Действительно, в узкой и короткой комнатушке втиснутая туда, конечно, по частям и собранная на месте громадная кровать, под балдахином, типическое итальянское letto matrimoniale {Супружеское ложе (ит.).}, оставляло места ровно настолько, чтобы вдавить в узкие проходы между одром этим и тумбочку, и соломенный стул. В стене было выдолблено маленькое углубление, в котором мигал ночник,-- лампочка с оливковым маслом.

-- Если вы не любите запаха olio {Растительное масло (ит.).}, то это можно унести,-- сказала Фиорина.-- На дворе уже светает, и какие-нибудь полчаса спустя, здесь будет совершенно светло, потому что есть окно в потолке. Вы его не видите в полумраке,-- оно замаскировано пологом. Ложитесь, мосье Вельский, и отдыхайте спокойно. Если бы вы заснули, то мы с Саломеей будем оберегать ваш сон. Я бессонная птица, а Саломея выспалась до нашего прихода. Разденьтесь, не стесняйтесь,-- вам будет удобнее.

Вельский с удовольствием последовал бы этому последнему приглашению, потому что спать он почитал из всех потребностей организма наименьшею и -- во всех прежних отраслях своего быта, как офицер, чиновник, светский человек, танцор и игрок -- мог обходиться без сна суток по двое, даже до трех,-- за игрою ли, за делами ли, по дежурству ли, в походе ли, на балах ли,-- без особого труда и заметного утомления. Но сейчас раздеться ему -- значило. Непременно обнаружить бумажник с довольно крупною суммою денег. Оставить его в снятом пиджаке -- все равно, что отдать в руки этим двум госпожам; спрятать куда-нибудь под подушку или тюфяк -- бесполезно, потому что, конечно, обе они знают свои постели очень хорошо, и штука эта давно известная и испробованная. Следовательно, стоит ему заснуть, и будет он обыскан и выпотрошен в лучшем виде.

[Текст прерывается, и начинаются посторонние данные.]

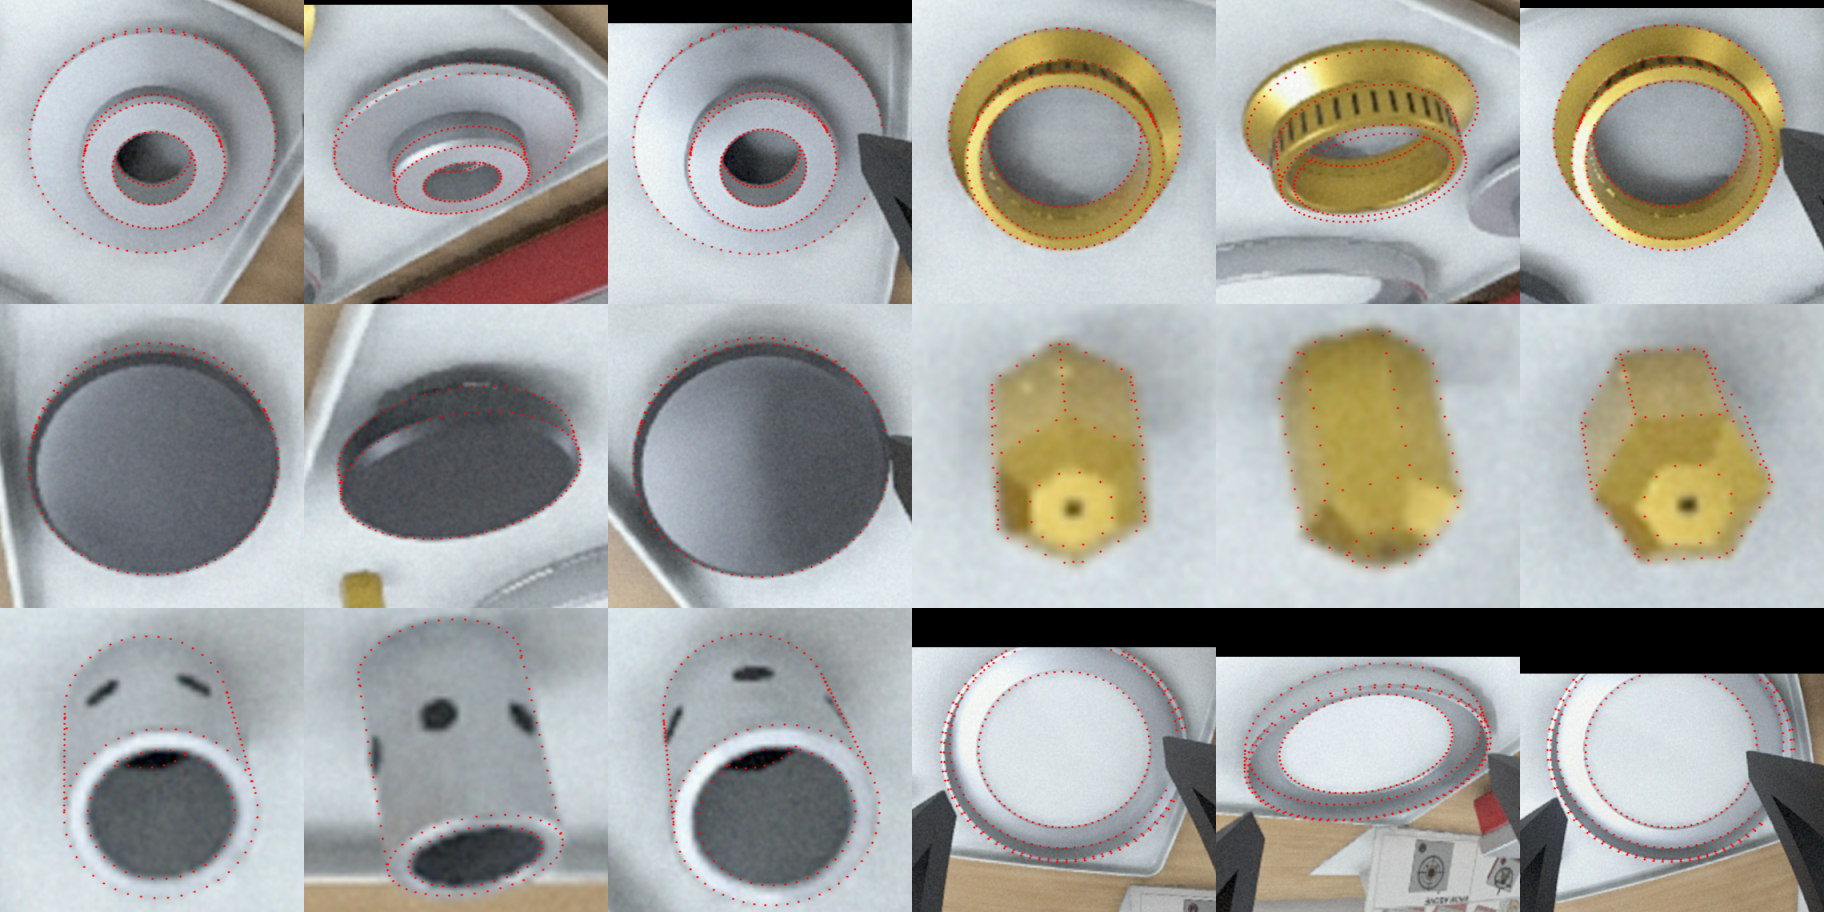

С другой стороны, повалиться на довольно-таки пышное и нарядное ложе Фиорины вот так прямо -- в грязных сапогах и напитанном железнодорожною пылью платье -- было и неловко, и обидно для женщины, и даже подозрительно: боится раздеваться,-- значит, на нем какие-нибудь сокровища скрыты?! Да и хотелось-таки дать ногам отдых от стеснения обуви, телу от жилета, подтяжек и крахмальных воротничков.

"А, черт!-- решил он про себя,-- была не была, куда ни шло, попробуем апеллировать к каторжной совести и сыграть на добрых чувствах. Обыкновенно, в подобных местах это у меня выходило".

-- Вот что, m-lle Фиорина,-- сказал он, как умел, дружелюбно,-- я должен вам признаться откровенно. Что вам и подруге вашей я доверяю безусловно, об этом не стоит и говорить, это само собою подразумевается. Но дом ваш,-- вы сами говорите и мы уже имели случаи видеть,-- весьма подозрительный дом, и соседи у вас темные. Между тем, при мне несколько тысяч лир билетами, также кредитивы на Ниццу и Париж. Часть принадлежит мне, часть -- моему товарищу. Я человек мнительный и вечно опасаюсь, не потерять бы эти деньги или не случилось бы с ними какой-нибудь беды...

-- Так что же?-- перебила Фиорина, с видом гордым и очень довольным.-- Дайте мне ваш бумажник на сбережение. Поутру, то есть когда вы проснетесь и пожелаете уйти, я возвращу вам его в совершенной сохранности.

-- Это именно то, о чем я хотел вас просить.

-- Вы знаете точно сумму денег, которая имеется при вас?

-- Около шести тысяч франков.

-- Нет,-- точно?

-- Должен сознаться, что нет.

-- Надо сосчитать.

-- Это долго и скучно,-- мы истратим время, которое можем использовать гораздо веселее.

Фиорина засмеялась и приятельски хлопнула его ладонью по лысине, но настаивала:

-- Нет, уж вы потрудитесь. Если я беру на себя ответственность, то желаю знать, за что отвечаю.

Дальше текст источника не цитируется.